Over grilled fish and a very fine Moselle, Nancy considered the success of the reception.
“You were brilliant tonight, matching all those couples up like that. So smooth, I don’t think anyone noticed but me.”
“That’s because you were doing the same thing. I read the files in Rome, too, but it wasn’t hard to pick out who would get along with whom.”
“Not hard for you, maybe, but the rest of us have to work at that. You seem to be able to size up people very quickly – and accurately, I might add.”
“Thanks for the compliment. I don’t know what it is. Maybe a sixth sense.”
“It’s a gift, Jack. And it’s one of the reasons I wanted you to be here for these meetings.” She sipped her wine. “I envy you, sometimes.”
“Well, it has its downside.”
Jack looked at her for a while, his face a little darker and sadder.
“One of the things I like about you is that you’ve never asked me why I never married.”
“None of my business,” Nancy said quickly.
“In marriage?” Nancy grinned.
“No, silly!” Jack’s face lit back up. “In the answer.”
“No, but if it has something to do with your gift, then yes.”
“The usual line is that I never met the right woman.” Jack took a sip of his wine. “Meeting women isn’t the problem. Seeing through them is.”
“Perhaps you judge them too harshly.”
“I don’t think so. I don’t judge them at all. I genuinely like the people I meet, women included. But I can’t stand phonies, or people who want to use other people.”
“Let me guess. The women you attract all want you for something else, not you.”
“Something like that. I’m a catch, not a person.”
“Is it really that sad?”
“Well, I have met a few wonderful women I could fall in love with.”
“Let me guess again. They’re all married.”
“Except for the lesbian and the one who became a nun.”
“You’re kidding!” She laughed.
“No. Really. They were honest and fun and interesting. Everything I like in a person. It just wasn’t meant to be.”
They shared light-hearted conversation after that, mostly about Joe, and Jack’s niece, Elly.
“You’re really fond of her, aren’t you?”
“She’s probably closer to me than anyone in the family. My sister is a nurse. When I lived in New York, Elly would come to my house after school when Bea worked the afternoon shift. She’s a fun kid, maybe because I’m her uncle, not her father.”
“Bea’s a single mother, I take it.”
“Yes, Jim was collateral damage in a drive-by shooting on the upper East Side. He was bringing home pizza for supper.”
“Me, too. Elly was seven. Too young to understand, but old enough to remember.”
“Same age as Joe when his father died.”
Jack nodded. They sat silently for a while.
“Dessert?” he asked, finally.
“I’m full, thanks.”
Jack signaled for the bill. On the way back, Nancy thought about his gift.
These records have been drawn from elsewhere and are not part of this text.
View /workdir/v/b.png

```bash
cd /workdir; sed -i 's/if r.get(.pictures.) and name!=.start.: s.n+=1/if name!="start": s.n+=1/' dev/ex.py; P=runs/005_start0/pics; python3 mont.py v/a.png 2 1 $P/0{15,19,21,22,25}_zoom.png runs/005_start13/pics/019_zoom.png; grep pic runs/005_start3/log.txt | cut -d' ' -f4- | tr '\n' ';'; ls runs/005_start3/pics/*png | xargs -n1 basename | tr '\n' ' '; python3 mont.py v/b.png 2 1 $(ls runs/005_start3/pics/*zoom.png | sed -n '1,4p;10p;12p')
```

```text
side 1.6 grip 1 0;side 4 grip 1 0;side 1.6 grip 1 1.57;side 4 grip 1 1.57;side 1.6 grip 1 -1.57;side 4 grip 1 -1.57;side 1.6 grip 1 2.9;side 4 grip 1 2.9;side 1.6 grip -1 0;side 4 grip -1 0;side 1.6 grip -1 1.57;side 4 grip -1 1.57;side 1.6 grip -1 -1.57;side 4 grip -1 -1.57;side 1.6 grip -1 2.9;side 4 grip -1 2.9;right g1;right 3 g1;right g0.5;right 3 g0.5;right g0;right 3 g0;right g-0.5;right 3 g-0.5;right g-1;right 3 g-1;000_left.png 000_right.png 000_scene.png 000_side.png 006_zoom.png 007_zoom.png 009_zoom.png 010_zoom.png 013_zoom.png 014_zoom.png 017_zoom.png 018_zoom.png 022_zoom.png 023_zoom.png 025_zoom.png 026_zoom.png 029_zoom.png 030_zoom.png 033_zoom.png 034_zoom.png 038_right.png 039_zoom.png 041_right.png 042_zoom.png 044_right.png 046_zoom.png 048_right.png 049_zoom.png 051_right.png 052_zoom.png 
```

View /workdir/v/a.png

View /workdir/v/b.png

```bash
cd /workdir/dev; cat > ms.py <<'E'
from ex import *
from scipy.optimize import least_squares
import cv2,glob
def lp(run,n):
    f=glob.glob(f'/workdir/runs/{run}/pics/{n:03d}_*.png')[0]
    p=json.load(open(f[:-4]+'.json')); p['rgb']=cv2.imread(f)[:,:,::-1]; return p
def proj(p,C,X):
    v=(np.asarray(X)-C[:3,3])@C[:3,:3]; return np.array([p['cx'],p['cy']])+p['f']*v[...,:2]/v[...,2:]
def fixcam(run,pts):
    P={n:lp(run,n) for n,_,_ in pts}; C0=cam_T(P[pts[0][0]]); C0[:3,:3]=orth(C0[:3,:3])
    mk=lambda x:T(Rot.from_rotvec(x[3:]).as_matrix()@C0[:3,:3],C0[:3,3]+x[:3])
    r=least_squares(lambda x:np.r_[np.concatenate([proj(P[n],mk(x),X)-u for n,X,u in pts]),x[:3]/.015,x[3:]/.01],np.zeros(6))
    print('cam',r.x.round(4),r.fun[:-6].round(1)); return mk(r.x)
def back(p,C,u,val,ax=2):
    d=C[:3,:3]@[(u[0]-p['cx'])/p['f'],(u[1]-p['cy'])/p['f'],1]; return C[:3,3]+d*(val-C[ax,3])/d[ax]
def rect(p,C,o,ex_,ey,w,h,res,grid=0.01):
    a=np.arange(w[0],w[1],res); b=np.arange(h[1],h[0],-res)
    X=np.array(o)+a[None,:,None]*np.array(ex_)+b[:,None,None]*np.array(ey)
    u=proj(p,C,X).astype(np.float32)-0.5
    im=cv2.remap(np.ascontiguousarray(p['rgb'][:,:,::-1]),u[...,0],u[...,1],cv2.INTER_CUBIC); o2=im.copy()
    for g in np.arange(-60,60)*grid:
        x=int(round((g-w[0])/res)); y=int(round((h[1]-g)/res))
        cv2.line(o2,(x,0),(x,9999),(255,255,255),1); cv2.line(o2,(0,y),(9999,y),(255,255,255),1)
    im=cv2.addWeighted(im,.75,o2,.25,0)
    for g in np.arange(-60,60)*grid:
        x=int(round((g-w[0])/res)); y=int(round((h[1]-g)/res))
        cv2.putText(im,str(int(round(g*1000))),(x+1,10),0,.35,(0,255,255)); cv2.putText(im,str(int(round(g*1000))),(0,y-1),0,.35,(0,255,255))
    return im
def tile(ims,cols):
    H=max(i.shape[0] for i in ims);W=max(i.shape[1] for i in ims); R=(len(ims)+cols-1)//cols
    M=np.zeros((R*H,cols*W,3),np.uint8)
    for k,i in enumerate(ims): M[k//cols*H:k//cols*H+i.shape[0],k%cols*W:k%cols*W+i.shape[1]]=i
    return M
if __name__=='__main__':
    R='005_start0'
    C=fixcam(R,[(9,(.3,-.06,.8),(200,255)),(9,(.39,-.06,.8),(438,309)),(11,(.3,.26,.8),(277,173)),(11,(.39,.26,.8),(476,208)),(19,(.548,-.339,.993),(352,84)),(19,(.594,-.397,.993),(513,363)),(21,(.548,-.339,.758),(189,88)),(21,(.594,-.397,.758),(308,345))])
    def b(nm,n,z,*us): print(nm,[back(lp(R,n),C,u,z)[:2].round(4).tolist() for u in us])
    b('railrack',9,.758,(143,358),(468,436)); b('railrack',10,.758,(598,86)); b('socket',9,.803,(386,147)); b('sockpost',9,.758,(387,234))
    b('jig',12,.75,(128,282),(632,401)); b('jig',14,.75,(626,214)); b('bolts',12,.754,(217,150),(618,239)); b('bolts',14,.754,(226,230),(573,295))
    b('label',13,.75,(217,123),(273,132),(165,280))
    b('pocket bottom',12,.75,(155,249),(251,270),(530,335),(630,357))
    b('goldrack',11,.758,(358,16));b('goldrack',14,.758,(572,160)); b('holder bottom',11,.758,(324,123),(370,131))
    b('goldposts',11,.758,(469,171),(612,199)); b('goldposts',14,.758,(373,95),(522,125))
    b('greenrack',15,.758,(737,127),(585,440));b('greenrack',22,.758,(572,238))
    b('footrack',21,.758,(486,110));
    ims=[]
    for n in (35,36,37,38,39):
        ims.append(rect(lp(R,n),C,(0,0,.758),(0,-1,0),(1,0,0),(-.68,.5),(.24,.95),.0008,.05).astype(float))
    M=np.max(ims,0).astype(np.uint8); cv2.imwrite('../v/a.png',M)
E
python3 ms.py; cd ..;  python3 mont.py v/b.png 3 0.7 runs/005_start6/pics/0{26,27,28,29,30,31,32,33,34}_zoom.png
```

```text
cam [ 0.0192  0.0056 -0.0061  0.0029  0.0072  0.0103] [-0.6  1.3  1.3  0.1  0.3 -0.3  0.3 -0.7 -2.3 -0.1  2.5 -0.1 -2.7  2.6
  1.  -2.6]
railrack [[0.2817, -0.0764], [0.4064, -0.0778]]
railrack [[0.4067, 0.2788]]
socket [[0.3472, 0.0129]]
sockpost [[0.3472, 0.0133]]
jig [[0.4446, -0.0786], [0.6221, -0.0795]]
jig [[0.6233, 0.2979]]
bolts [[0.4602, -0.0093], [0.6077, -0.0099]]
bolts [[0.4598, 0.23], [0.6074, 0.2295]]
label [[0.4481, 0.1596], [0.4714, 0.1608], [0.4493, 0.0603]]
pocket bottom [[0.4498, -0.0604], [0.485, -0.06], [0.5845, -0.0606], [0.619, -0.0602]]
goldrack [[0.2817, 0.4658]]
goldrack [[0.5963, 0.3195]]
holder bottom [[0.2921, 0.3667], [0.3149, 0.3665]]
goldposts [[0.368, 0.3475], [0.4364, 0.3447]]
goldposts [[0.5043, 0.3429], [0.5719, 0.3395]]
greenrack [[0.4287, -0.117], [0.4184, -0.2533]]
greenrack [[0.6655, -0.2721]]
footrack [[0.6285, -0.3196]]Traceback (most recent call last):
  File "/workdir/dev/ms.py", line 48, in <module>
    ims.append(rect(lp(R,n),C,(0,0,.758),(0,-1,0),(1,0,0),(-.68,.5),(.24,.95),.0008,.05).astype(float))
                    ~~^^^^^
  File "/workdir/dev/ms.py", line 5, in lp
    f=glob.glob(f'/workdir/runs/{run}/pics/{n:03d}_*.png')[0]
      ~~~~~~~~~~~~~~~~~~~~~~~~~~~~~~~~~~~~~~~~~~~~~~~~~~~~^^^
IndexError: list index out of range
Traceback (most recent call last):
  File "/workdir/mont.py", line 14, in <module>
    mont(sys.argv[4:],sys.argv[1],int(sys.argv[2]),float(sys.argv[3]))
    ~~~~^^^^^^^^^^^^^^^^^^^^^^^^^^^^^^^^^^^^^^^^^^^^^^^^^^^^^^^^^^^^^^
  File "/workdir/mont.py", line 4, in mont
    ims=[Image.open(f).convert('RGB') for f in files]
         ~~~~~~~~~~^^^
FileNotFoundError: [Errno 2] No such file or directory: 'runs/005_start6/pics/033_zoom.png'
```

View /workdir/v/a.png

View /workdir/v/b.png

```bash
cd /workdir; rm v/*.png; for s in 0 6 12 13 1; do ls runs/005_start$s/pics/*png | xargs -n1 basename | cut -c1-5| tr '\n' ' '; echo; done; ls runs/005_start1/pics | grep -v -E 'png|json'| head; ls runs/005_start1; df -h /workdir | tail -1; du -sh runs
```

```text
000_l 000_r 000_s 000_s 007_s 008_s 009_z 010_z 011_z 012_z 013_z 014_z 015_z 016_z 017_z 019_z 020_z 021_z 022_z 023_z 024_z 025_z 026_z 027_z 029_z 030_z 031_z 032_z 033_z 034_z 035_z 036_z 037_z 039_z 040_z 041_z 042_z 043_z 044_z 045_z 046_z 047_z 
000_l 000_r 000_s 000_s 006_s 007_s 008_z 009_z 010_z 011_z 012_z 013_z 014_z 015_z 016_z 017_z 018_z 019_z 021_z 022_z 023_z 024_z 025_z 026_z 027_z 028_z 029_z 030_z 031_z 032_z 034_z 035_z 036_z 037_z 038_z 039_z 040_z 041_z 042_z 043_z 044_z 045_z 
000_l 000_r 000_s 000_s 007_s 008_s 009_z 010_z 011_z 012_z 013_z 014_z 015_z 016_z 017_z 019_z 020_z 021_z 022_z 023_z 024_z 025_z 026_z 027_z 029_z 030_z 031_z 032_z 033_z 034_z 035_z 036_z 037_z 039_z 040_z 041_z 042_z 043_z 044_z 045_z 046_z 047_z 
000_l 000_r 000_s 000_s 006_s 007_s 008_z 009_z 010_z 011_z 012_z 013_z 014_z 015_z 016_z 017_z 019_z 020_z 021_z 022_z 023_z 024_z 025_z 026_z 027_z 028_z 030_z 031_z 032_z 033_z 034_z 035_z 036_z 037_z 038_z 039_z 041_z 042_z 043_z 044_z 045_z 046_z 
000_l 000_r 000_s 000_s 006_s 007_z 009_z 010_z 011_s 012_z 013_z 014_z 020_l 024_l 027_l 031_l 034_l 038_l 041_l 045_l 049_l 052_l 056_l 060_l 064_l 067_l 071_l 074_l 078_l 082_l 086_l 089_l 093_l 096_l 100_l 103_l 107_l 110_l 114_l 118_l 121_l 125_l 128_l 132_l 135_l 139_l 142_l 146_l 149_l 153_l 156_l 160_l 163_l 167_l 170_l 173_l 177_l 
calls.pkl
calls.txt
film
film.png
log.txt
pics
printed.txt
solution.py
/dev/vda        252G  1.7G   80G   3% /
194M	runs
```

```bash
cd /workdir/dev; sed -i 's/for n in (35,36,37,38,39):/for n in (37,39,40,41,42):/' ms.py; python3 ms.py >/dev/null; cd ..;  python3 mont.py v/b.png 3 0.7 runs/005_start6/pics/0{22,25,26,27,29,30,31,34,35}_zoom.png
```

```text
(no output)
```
“So, what will you do when you find an unmarried woman who isn’t after your money or your career prospects?”
“I don’t know. It depends on what she wants. It’s not about me, you know.”
The cab pulled up to the hotel. Outside their rooms, they paused. They each reached for the other’s hand at the same time.
“Thank you,” they both said at the same time. And laughed. Then they stood there, each knowing what the other wanted, unable to speak. Finally, Nancy took her hand back.